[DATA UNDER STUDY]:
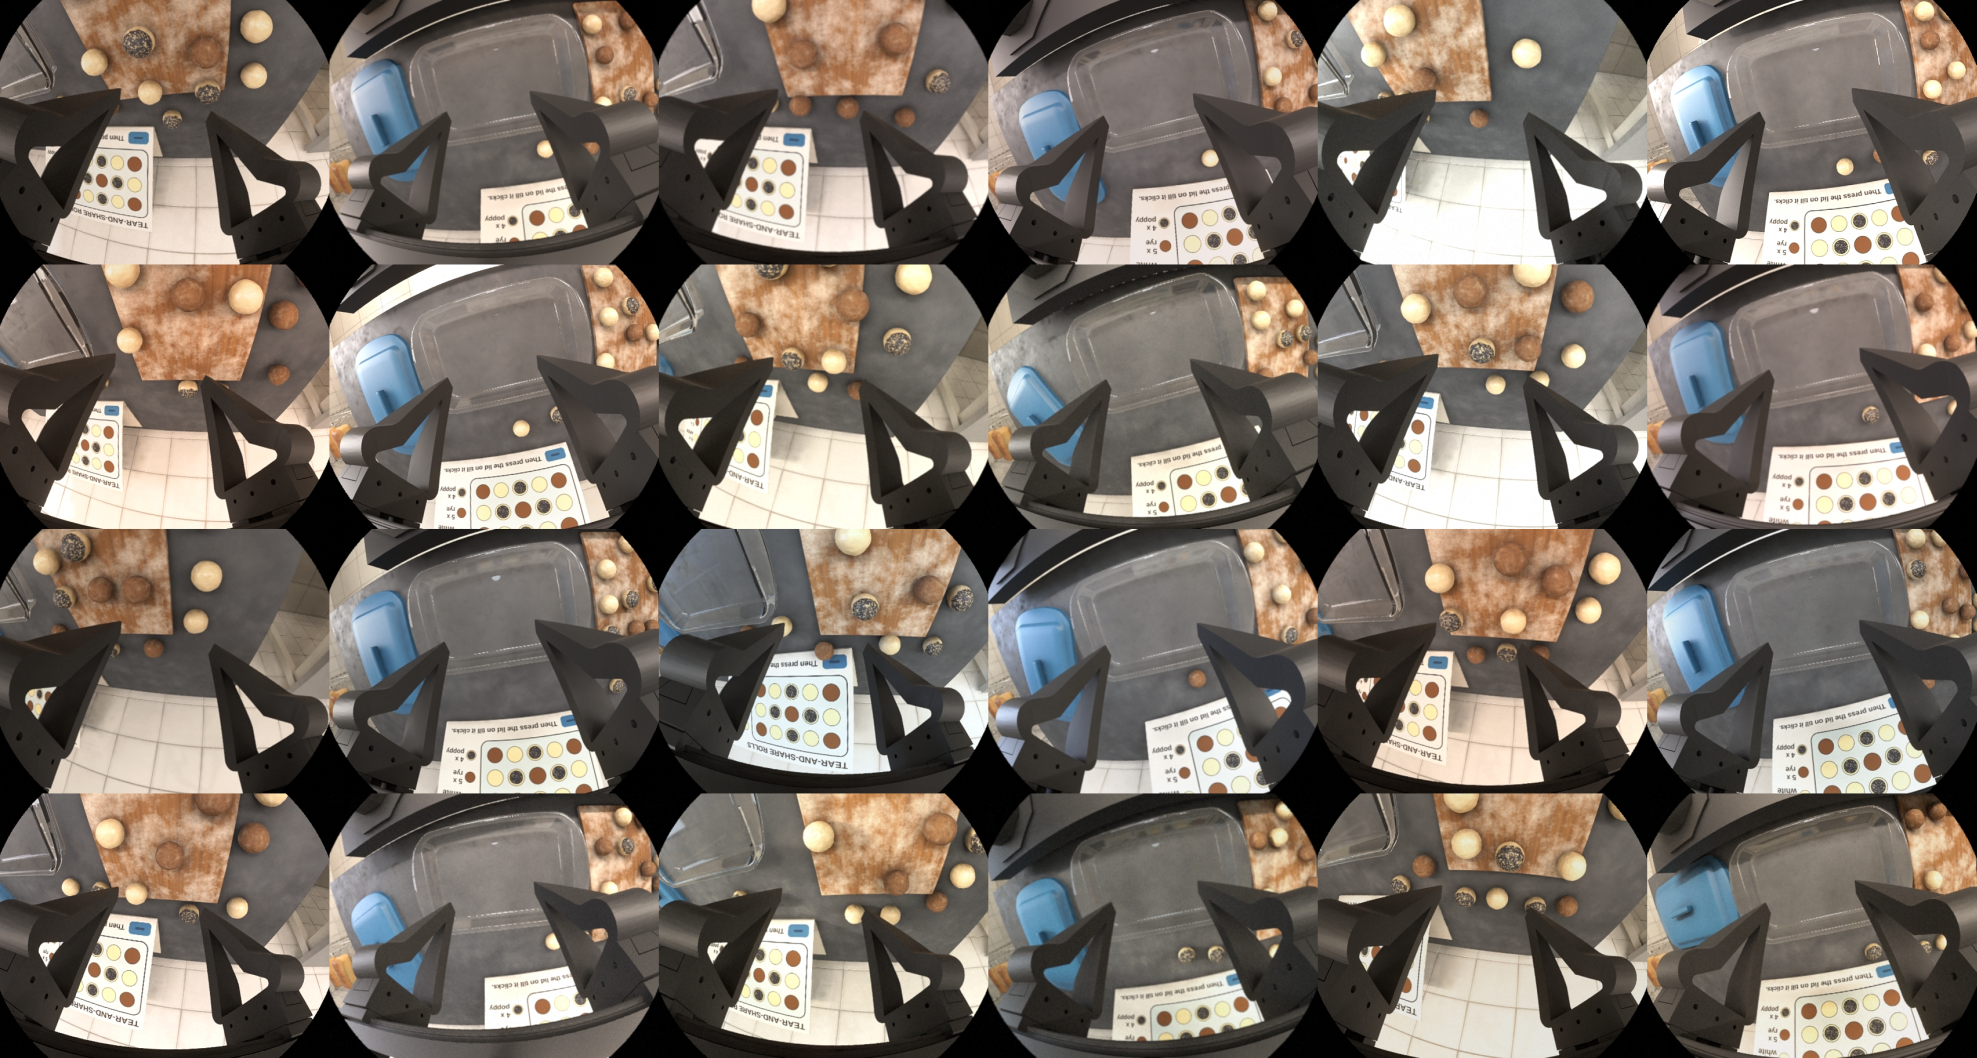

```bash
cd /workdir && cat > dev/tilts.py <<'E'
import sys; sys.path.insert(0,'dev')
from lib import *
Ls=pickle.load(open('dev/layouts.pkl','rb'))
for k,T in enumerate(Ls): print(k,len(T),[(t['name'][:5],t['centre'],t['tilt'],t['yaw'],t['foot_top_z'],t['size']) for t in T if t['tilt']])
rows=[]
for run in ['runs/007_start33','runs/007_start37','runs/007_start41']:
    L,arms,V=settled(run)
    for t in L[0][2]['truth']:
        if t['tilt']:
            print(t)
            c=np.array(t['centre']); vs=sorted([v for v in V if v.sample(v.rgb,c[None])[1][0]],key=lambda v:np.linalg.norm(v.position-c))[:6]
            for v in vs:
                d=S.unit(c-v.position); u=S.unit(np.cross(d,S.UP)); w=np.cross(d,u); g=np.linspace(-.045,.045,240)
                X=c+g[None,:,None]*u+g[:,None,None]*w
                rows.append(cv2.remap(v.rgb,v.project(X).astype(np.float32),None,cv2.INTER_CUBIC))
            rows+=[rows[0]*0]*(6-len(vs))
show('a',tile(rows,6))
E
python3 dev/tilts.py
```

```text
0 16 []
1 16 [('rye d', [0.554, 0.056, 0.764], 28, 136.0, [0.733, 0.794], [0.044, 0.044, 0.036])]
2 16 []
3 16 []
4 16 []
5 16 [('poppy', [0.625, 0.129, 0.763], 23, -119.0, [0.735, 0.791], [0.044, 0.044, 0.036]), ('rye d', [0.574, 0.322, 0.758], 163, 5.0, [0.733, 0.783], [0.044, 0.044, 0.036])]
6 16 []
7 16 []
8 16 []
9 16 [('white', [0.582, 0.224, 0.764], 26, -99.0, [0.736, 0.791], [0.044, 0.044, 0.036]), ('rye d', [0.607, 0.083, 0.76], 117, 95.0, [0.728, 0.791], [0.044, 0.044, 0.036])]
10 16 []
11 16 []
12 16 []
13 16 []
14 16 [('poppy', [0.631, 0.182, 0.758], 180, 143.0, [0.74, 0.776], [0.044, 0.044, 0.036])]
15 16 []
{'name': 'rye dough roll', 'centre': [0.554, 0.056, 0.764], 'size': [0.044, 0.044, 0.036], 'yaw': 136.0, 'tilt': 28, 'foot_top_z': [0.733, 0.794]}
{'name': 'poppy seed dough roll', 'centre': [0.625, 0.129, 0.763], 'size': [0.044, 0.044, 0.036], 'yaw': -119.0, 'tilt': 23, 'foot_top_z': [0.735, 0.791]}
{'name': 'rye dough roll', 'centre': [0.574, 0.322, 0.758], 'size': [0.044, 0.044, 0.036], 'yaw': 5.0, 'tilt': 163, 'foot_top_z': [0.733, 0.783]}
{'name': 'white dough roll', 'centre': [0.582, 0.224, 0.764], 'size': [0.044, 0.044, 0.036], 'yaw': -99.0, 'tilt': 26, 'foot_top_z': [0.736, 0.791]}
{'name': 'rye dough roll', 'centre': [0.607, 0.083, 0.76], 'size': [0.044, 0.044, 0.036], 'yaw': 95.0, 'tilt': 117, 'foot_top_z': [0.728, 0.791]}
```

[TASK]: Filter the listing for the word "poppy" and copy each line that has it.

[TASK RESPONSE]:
5 16 [('poppy', [0.625, 0.129, 0.763], 23, -119.0, [0.735, 0.791], [0.044, 0.044, 0.036]), ('rye d', [0.574, 0.322, 0.758], 163, 5.0, [0.733, 0.783], [0.044, 0.044, 0.036])]
14 16 [('poppy', [0.631, 0.182, 0.758], 180, 143.0, [0.74, 0.776], [0.044, 0.044, 0.036])]
{'name': 'poppy seed dough roll', 'centre': [0.625, 0.129, 0.763], 'size': [0.044, 0.044, 0.036], 'yaw': -119.0, 'tilt': 23, 'foot_top_z': [0.735, 0.791]}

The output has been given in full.